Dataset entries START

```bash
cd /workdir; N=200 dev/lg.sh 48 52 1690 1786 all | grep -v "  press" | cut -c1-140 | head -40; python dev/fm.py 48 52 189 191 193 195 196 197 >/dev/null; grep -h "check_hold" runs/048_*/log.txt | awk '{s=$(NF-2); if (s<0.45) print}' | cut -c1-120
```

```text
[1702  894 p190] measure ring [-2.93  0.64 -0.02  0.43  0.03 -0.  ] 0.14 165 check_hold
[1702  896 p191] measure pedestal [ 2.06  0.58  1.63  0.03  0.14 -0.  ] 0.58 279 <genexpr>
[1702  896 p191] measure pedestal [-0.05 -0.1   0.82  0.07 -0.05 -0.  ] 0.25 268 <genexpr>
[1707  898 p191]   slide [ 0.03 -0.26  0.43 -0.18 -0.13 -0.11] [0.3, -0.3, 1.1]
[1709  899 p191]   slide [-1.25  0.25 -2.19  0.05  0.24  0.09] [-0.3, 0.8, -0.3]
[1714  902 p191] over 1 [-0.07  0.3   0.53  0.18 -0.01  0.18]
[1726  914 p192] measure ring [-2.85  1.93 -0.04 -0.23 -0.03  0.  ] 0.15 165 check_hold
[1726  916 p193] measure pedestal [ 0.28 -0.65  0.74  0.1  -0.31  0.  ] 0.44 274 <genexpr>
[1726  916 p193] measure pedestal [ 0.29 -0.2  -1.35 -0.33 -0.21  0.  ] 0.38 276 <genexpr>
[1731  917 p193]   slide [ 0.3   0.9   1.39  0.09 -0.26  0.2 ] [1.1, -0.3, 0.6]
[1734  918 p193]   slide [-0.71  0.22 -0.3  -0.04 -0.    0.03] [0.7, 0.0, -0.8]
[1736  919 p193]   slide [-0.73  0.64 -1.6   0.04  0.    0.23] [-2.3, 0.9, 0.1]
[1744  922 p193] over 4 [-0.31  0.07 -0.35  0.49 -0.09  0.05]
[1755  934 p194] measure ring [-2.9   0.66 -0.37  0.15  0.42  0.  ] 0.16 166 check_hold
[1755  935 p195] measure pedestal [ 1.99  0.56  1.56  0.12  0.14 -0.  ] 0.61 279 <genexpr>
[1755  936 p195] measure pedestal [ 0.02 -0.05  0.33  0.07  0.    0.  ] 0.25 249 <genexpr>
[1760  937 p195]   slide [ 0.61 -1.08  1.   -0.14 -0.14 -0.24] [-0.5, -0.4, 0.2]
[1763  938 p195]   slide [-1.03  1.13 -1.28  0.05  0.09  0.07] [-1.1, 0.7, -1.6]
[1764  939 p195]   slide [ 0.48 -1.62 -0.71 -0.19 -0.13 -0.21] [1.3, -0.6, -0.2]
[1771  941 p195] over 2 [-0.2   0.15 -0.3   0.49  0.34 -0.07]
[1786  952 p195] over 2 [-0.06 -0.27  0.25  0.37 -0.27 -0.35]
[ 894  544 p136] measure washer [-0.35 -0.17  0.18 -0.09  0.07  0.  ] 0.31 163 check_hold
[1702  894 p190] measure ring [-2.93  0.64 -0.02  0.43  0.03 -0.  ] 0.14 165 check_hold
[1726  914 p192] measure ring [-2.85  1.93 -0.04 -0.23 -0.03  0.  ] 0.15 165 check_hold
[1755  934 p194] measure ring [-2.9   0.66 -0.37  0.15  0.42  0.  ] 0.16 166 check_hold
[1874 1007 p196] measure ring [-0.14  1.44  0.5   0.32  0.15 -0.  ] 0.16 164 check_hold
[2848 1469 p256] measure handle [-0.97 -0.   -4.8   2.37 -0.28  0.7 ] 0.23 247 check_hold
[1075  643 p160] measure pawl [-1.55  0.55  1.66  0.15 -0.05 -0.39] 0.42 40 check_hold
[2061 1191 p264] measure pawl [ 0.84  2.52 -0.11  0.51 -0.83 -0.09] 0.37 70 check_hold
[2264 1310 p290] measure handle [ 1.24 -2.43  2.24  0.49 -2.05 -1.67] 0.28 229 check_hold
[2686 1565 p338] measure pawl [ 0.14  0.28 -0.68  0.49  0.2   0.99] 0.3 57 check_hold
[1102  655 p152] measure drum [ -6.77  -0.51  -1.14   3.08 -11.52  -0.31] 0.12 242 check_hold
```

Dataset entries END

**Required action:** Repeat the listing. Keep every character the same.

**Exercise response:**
```bash
cd /workdir; N=200 dev/lg.sh 48 52 1690 1786 all | grep -v "  press" | cut -c1-140 | head -40; python dev/fm.py 48 52 189 191 193 195 196 197 >/dev/null; grep -h "check_hold" runs/048_*/log.txt | awk '{s=$(NF-2); if (s<0.45) print}' | cut -c1-120
```

```text
[1702  894 p190] measure ring [-2.93  0.64 -0.02  0.43  0.03 -0.  ] 0.14 165 check_hold
[1702  896 p191] measure pedestal [ 2.06  0.58  1.63  0.03  0.14 -0.  ] 0.58 279 <genexpr>
[1702  896 p191] measure pedestal [-0.05 -0.1   0.82  0.07 -0.05 -0.  ] 0.25 268 <genexpr>
[1707  898 p191]   slide [ 0.03 -0.26  0.43 -0.18 -0.13 -0.11] [0.3, -0.3, 1.1]
[1709  899 p191]   slide [-1.25  0.25 -2.19  0.05  0.24  0.09] [-0.3, 0.8, -0.3]
[1714  902 p191] over 1 [-0.07  0.3   0.53  0.18 -0.01  0.18]
[1726  914 p192] measure ring [-2.85  1.93 -0.04 -0.23 -0.03  0.  ] 0.15 165 check_hold
[1726  916 p193] measure pedestal [ 0.28 -0.65  0.74  0.1  -0.31  0.  ] 0.44 274 <genexpr>
[1726  916 p193] measure pedestal [ 0.29 -0.2  -1.35 -0.33 -0.21  0.  ] 0.38 276 <genexpr>
[1731  917 p193]   slide [ 0.3   0.9   1.39  0.09 -0.26  0.2 ] [1.1, -0.3, 0.6]
[1734  918 p193]   slide [-0.71  0.22 -0.3  -0.04 -0.    0.03] [0.7, 0.0, -0.8]
[1736  919 p193]   slide [-0.73  0.64 -1.6   0.04  0.    0.23] [-2.3, 0.9, 0.1]
[1744  922 p193] over 4 [-0.31  0.07 -0.35  0.49 -0.09  0.05]
[1755  934 p194] measure ring [-2.9   0.66 -0.37  0.15  0.42  0.  ] 0.16 166 check_hold
[1755  935 p195] measure pedestal [ 1.99  0.56  1.56  0.12  0.14 -0.  ] 0.61 279 <genexpr>
[1755  936 p195] measure pedestal [ 0.02 -0.05  0.33  0.07  0.    0.  ] 0.25 249 <genexpr>
[1760  937 p195]   slide [ 0.61 -1.08  1.   -0.14 -0.14 -0.24] [-0.5, -0.4, 0.2]
[1763  938 p195]   slide [-1.03  1.13 -1.28  0.05  0.09  0.07] [-1.1, 0.7, -1.6]
[1764  939 p195]   slide [ 0.48 -1.62 -0.71 -0.19 -0.13 -0.21] [1.3, -0.6, -0.2]
[1771  941 p195] over 2 [-0.2   0.15 -0.3   0.49  0.34 -0.07]
[1786  952 p195] over 2 [-0.06 -0.27  0.25  0.37 -0.27 -0.35]
[ 894  544 p136] measure washer [-0.35 -0.17  0.18 -0.09  0.07  0.  ] 0.31 163 check_hold
[1702  894 p190] measure ring [-2.93  0.64 -0.02  0.43  0.03 -0.  ] 0.14 165 check_hold
[1726  914 p192] measure ring [-2.85  1.93 -0.04 -0.23 -0.03  0.  ] 0.15 165 check_hold
[1755  934 p194] measure ring [-2.9   0.66 -0.37  0.15  0.42  0.  ] 0.16 166 check_hold
[1874 1007 p196] measure ring [-0.14  1.44  0.5   0.32  0.15 -0.  ] 0.16 164 check_hold
[2848 1469 p256] measure handle [-0.97 -0.   -4.8   2.37 -0.28  0.7 ] 0.23 247 check_hold
[1075  643 p160] measure pawl [-1.55  0.55  1.66  0.15 -0.05 -0.39] 0.42 40 check_hold
[2061 1191 p264] measure pawl [ 0.84  2.52 -0.11  0.51 -0.83 -0.09] 0.37 70 check_hold
[2264 1310 p290] measure handle [ 1.24 -2.43  2.24  0.49 -2.05 -1.67] 0.28 229 check_hold
[2686 1565 p338] measure pawl [ 0.14  0.28 -0.68  0.49  0.2   0.99] 0.3 57 check_hold
[1102  655 p152] measure drum [ -6.77  -0.51  -1.14   3.08 -11.52  -0.31] 0.12 242 check_hold
```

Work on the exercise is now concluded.